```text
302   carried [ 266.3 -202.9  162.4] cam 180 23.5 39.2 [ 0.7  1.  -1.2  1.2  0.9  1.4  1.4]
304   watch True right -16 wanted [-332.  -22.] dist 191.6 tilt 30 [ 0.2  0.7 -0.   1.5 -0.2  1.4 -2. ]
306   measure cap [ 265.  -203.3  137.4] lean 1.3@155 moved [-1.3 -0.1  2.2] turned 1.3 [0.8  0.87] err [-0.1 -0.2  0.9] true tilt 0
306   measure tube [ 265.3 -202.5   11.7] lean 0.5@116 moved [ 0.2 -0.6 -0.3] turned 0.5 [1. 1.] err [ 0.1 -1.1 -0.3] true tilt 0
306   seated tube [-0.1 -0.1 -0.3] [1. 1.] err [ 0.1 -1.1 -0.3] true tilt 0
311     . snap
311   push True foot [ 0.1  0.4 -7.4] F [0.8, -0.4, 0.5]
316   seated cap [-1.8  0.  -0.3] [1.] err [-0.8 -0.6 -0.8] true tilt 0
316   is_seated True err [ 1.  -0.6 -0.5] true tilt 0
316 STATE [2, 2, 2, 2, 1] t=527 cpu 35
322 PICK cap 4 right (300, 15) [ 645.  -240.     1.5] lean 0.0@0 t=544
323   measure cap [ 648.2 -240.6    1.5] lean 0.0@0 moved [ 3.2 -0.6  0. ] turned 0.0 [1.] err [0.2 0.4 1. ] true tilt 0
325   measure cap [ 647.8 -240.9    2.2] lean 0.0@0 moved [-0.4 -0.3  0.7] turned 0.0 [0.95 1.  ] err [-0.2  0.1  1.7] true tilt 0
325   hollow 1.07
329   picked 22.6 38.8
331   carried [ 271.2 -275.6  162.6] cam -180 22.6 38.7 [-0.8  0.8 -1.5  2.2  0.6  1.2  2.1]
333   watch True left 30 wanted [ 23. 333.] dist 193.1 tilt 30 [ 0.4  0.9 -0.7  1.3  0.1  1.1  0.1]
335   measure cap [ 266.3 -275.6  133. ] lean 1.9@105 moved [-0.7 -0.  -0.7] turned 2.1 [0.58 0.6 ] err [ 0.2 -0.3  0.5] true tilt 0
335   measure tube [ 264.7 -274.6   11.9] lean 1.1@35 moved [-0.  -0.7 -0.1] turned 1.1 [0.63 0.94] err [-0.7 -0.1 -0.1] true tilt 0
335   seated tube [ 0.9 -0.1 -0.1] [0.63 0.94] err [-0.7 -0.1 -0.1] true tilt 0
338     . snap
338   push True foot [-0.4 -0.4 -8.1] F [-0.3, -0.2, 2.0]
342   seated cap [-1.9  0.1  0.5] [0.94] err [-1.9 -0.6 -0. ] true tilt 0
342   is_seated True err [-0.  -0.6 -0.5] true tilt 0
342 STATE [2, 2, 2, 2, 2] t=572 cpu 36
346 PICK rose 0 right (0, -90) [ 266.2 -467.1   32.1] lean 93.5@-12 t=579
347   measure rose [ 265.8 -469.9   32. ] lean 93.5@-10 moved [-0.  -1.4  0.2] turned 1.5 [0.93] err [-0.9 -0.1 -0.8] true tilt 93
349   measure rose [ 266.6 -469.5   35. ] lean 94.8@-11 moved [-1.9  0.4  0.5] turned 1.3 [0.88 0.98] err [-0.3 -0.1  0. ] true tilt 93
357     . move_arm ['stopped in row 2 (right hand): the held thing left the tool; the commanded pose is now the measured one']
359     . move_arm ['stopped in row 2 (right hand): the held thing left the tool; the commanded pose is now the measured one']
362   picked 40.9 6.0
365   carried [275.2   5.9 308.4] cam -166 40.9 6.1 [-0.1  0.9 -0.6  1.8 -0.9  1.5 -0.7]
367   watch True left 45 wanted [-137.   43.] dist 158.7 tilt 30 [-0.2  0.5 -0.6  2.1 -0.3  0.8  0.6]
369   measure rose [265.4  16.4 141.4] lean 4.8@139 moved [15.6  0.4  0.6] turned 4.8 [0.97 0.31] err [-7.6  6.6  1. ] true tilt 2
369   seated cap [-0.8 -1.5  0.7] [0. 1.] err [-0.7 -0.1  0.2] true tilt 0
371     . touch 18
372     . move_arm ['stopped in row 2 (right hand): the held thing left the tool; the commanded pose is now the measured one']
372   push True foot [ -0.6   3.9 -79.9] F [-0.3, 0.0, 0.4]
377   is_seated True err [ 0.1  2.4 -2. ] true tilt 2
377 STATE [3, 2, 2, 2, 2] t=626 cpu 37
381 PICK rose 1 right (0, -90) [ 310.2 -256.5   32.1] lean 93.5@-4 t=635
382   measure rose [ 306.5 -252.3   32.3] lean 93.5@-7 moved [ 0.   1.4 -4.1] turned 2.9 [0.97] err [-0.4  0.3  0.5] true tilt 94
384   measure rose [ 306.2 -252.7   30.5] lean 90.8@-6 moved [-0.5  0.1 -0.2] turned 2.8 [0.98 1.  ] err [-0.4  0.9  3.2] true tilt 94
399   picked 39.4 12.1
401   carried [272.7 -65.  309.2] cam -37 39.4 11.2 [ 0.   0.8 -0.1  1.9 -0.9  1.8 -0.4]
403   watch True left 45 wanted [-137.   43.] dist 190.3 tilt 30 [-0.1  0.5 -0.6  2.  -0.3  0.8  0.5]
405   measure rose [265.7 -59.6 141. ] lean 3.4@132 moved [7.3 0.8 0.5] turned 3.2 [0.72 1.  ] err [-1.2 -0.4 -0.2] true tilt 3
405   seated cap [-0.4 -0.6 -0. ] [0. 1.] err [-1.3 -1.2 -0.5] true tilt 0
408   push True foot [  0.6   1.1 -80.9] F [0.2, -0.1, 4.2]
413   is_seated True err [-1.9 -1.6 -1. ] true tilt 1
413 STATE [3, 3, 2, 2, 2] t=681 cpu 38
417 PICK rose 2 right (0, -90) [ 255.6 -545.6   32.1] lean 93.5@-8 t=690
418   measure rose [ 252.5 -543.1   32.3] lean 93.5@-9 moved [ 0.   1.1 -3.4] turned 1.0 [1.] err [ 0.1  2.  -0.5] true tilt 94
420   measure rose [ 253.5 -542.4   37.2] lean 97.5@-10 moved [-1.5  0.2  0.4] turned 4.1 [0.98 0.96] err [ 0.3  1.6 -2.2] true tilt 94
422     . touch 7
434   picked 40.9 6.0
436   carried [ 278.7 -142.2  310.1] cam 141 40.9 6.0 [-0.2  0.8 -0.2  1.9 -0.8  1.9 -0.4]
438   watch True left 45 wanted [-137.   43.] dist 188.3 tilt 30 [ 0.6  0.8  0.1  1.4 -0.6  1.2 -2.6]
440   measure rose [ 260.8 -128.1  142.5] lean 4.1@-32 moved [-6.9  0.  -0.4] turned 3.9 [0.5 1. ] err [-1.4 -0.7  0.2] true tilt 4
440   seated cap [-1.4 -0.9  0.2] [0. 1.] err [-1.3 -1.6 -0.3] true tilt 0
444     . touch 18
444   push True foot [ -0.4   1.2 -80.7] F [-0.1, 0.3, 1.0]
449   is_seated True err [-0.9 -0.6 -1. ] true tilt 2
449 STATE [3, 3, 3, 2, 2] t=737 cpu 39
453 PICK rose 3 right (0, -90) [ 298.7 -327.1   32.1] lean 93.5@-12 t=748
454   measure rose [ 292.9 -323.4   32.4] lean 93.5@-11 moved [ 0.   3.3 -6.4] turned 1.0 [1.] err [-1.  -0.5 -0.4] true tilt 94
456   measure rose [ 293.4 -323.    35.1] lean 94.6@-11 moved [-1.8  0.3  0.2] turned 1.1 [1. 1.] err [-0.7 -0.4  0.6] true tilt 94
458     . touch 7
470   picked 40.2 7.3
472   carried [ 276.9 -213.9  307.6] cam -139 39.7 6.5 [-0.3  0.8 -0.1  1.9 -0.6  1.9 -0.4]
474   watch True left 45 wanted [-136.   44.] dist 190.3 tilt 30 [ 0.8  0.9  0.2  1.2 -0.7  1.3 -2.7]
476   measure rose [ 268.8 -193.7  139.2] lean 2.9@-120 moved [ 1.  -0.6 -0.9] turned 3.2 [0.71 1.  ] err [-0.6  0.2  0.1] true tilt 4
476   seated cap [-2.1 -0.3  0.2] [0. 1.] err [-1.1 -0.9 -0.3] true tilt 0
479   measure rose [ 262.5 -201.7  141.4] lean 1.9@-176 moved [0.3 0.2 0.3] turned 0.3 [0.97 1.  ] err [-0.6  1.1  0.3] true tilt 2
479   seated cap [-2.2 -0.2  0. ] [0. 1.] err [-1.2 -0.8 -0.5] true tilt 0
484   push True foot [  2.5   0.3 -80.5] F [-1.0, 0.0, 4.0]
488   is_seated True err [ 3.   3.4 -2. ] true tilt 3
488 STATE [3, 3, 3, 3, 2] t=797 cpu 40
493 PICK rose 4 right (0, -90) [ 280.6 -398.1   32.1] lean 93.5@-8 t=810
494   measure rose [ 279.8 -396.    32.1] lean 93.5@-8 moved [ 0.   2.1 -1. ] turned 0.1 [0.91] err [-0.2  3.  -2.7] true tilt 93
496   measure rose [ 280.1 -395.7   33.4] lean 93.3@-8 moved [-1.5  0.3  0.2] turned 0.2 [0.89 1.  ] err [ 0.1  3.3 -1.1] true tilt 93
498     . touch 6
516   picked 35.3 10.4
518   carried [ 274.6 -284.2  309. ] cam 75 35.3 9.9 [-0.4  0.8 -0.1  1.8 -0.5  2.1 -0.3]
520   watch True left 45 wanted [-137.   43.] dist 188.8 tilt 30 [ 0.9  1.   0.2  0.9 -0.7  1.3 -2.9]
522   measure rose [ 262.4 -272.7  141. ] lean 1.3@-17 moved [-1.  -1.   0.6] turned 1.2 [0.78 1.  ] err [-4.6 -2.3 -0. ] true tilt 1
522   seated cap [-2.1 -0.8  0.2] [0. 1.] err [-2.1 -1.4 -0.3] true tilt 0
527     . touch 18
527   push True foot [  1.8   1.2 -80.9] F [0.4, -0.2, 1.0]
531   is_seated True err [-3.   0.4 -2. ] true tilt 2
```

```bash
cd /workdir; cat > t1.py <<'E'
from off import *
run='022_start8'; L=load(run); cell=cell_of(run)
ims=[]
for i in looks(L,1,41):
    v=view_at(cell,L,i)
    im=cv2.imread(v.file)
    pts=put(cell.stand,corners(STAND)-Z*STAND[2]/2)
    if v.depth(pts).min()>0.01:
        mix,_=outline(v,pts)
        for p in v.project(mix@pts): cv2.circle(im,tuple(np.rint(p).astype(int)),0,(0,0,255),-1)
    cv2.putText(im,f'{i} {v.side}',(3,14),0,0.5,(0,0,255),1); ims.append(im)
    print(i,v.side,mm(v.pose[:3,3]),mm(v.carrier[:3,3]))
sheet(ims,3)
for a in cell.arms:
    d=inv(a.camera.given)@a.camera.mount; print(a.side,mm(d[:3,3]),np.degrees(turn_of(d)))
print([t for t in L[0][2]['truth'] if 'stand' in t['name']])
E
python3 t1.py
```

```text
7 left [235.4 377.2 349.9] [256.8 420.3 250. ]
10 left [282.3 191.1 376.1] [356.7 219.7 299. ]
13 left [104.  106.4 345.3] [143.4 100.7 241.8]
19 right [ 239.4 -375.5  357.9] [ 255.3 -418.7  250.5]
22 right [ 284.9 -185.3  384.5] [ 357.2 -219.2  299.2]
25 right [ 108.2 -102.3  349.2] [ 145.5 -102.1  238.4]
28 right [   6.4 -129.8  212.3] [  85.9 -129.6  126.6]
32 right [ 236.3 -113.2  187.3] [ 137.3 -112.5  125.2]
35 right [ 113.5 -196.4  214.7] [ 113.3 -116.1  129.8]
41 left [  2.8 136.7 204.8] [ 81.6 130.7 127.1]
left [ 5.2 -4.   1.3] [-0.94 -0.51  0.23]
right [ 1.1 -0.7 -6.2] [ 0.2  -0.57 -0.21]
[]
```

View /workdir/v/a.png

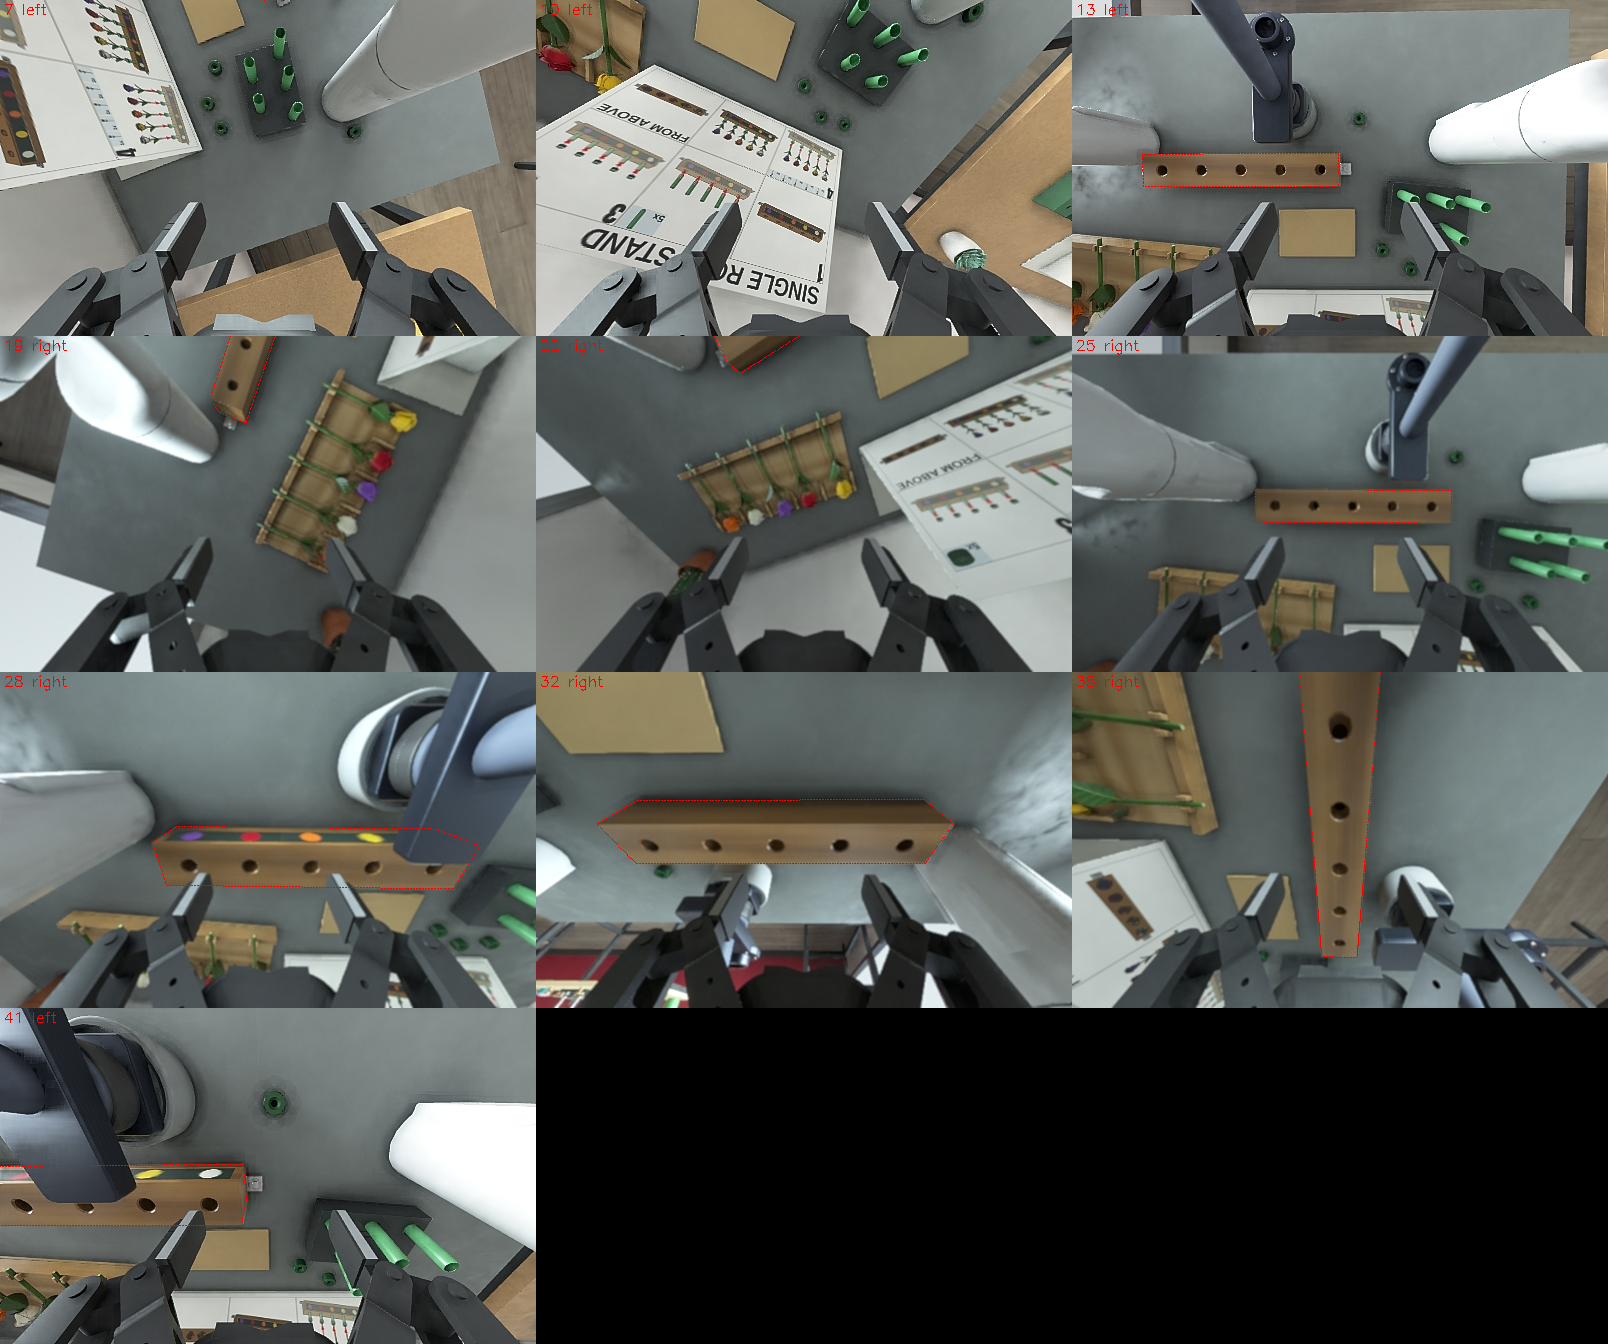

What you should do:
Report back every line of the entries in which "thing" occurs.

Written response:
357     . move_arm ['stopped in row 2 (right hand): the held thing left the tool; the commanded pose is now the measured one']
359     . move_arm ['stopped in row 2 (right hand): the held thing left the tool; the commanded pose is now the measured one']
372     . move_arm ['stopped in row 2 (right hand): the held thing left the tool; the commanded pose is now the measured one']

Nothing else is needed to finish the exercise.